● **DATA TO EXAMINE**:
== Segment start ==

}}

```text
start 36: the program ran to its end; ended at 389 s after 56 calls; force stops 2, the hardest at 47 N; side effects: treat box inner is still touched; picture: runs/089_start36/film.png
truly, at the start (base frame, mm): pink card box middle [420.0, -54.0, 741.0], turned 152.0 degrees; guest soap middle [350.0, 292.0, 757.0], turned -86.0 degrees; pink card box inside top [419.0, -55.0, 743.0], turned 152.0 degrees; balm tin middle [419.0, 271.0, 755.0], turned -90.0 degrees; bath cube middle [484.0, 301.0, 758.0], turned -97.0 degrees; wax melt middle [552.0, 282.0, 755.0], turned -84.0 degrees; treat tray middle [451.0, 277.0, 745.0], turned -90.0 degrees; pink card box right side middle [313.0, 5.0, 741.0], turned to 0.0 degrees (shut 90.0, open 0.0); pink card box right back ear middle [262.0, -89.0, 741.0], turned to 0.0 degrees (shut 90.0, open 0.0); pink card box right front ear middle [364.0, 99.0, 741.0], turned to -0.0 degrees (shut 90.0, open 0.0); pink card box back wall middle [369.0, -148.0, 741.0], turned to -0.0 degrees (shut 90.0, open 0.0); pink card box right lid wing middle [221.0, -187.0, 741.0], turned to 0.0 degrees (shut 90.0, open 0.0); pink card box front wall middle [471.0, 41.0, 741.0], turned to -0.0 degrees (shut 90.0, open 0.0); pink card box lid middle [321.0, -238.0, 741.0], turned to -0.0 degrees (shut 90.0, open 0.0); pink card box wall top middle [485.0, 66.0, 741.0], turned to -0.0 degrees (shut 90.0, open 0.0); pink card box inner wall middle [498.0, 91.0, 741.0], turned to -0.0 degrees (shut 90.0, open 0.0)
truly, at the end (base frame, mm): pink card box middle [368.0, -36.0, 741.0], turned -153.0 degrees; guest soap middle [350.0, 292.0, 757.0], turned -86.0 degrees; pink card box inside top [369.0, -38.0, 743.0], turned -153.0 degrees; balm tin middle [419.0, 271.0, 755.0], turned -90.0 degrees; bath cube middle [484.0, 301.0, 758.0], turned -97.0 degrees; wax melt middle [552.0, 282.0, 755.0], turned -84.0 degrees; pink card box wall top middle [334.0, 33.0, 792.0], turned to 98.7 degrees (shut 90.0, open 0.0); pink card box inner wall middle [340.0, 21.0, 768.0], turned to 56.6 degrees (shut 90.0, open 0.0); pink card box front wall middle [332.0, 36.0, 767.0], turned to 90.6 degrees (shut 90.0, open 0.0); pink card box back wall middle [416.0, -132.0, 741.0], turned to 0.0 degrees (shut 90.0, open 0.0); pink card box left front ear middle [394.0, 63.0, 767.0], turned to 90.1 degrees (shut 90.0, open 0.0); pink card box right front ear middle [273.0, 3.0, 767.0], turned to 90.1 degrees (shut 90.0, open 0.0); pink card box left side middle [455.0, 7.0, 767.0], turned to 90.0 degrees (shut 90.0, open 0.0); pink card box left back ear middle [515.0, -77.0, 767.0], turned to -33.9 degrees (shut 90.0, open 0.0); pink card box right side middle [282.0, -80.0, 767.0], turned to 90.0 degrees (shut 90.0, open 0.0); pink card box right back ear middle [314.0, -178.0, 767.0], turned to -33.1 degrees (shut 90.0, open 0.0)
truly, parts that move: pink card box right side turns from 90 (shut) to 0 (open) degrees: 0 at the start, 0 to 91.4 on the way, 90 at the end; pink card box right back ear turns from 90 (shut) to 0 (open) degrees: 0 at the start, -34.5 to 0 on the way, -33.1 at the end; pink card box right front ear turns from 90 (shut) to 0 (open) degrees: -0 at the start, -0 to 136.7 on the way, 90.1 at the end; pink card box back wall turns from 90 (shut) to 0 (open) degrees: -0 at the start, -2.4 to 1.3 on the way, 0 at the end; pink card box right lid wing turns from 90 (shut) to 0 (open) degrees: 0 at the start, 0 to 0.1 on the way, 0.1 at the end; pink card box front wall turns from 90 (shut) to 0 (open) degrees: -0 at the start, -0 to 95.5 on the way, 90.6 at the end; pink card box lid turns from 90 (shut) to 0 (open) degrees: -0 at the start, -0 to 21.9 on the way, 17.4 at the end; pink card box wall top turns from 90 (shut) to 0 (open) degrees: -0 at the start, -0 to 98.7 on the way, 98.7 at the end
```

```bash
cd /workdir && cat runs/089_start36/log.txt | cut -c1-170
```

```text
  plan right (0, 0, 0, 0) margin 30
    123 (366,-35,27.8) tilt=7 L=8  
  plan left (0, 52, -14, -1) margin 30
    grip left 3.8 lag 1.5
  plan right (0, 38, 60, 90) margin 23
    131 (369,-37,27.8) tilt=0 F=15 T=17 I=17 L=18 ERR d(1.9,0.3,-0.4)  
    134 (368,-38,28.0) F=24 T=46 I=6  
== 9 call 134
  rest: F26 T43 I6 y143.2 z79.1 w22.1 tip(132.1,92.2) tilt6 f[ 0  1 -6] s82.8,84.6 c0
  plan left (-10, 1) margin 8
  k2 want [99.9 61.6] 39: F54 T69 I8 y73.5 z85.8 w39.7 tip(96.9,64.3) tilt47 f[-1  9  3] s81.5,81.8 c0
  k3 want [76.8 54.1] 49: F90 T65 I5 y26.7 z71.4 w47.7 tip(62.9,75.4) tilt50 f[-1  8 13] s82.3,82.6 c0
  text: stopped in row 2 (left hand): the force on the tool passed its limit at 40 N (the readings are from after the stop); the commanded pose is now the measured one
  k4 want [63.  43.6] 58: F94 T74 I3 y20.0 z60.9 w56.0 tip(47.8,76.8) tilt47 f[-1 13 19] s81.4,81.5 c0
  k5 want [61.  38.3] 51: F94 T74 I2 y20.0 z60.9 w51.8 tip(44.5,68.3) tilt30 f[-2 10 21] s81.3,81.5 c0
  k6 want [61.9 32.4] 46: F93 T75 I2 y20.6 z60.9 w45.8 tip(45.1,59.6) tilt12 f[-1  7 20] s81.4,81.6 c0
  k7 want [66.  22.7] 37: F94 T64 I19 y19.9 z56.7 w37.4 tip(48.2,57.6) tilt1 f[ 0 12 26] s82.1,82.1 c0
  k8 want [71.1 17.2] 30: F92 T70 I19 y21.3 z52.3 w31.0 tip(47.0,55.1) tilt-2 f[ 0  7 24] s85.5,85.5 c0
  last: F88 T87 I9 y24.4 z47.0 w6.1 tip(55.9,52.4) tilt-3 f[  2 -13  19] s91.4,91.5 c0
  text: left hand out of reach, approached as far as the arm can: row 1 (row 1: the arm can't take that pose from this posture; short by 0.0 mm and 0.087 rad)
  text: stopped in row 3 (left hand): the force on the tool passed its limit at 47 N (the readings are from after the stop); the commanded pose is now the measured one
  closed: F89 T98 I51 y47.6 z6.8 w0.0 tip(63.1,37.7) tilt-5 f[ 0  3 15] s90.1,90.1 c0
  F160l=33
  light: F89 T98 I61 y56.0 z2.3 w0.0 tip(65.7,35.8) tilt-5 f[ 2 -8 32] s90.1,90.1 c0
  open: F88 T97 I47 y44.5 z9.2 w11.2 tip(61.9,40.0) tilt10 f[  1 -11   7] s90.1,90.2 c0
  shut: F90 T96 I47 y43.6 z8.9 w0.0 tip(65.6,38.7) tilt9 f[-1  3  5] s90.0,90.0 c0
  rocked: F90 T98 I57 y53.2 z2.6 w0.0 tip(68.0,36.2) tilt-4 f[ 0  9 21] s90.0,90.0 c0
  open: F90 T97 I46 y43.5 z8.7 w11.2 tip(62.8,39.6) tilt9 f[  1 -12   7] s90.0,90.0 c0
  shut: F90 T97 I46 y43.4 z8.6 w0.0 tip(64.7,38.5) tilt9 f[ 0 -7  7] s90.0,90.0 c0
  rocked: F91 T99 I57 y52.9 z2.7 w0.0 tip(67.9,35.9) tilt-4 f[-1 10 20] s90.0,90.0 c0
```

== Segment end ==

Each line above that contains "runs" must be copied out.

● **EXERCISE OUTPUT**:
start 36: the program ran to its end; ended at 389 s after 56 calls; force stops 2, the hardest at 47 N; side effects: treat box inner is still touched; picture: runs/089_start36/film.png
cd /workdir && cat runs/089_start36/log.txt | cut -c1-170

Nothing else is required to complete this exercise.